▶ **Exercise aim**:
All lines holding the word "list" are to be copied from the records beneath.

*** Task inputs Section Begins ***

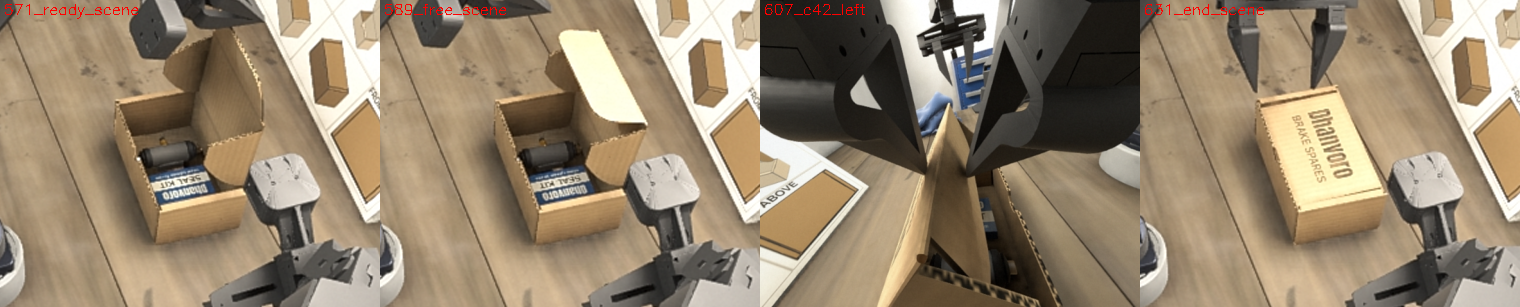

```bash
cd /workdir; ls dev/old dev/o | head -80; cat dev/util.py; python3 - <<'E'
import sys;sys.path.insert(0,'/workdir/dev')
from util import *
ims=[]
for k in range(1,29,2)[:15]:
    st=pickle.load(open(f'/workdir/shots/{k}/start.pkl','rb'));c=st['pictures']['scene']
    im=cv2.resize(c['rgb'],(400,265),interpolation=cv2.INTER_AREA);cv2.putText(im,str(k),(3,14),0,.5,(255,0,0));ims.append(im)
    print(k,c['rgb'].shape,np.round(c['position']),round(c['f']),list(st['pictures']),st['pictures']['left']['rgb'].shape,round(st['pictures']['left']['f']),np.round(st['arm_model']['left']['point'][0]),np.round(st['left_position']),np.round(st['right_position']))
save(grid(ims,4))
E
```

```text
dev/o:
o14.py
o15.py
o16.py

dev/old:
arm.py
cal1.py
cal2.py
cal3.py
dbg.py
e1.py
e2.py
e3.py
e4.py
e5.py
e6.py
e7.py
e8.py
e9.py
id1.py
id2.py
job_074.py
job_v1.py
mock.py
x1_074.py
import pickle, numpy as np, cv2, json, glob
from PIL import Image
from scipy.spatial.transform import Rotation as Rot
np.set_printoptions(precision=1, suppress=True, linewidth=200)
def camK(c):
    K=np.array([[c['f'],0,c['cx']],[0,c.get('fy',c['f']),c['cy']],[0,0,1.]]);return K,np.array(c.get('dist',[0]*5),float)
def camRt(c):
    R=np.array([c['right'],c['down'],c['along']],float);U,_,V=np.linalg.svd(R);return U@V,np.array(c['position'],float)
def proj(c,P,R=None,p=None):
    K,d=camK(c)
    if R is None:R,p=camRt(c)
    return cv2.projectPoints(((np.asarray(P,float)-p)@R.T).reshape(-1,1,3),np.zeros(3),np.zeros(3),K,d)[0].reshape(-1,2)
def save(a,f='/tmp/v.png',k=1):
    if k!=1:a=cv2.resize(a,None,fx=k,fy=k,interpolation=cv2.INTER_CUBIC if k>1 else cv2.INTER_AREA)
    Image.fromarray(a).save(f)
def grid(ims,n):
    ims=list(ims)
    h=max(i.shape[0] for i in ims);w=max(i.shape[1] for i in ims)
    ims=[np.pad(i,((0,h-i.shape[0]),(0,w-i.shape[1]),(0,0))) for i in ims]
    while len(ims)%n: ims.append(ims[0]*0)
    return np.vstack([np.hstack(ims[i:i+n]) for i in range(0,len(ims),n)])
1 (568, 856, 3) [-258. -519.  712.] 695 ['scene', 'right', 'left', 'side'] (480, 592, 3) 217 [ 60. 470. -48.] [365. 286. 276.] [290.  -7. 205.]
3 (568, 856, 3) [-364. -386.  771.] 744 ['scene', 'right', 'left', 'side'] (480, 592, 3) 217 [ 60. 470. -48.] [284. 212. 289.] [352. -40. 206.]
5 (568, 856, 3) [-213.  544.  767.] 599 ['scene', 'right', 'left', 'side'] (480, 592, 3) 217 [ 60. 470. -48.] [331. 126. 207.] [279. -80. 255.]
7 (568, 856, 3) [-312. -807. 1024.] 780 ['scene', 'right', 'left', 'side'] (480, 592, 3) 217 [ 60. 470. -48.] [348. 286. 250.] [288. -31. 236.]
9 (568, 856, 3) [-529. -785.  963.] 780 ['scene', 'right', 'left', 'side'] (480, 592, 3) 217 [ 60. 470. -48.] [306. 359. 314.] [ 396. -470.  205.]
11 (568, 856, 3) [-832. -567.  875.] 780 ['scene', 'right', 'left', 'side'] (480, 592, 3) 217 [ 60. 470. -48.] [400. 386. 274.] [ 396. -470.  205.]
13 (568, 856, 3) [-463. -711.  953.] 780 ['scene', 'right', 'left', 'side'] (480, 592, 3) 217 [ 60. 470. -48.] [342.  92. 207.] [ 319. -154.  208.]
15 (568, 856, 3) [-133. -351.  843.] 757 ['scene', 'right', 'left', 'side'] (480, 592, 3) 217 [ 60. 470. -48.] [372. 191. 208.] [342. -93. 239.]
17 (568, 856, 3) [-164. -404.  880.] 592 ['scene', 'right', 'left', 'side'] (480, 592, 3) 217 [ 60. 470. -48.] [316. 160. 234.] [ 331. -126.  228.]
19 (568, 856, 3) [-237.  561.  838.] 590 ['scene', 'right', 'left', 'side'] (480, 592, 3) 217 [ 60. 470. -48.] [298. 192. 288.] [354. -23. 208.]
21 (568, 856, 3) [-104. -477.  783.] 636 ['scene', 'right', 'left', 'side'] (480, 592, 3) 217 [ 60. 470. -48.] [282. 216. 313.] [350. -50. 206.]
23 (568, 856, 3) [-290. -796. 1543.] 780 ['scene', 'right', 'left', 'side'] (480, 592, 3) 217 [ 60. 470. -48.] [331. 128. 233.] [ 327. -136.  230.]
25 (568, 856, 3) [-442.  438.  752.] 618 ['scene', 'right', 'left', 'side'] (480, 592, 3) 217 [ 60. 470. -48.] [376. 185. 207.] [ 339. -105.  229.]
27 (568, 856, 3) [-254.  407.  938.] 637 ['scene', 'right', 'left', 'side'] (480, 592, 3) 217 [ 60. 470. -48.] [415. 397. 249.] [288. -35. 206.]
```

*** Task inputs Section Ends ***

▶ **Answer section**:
    print(k,c['rgb'].shape,np.round(c['position']),round(c['f']),list(st['pictures']),st['pictures']['left']['rgb'].shape,round(st['pictures']['left']['f']),np.round(st['arm_model']['left']['point'][0]),np.round(st['left_position']),np.round(st['right_position']))
    ims=list(ims)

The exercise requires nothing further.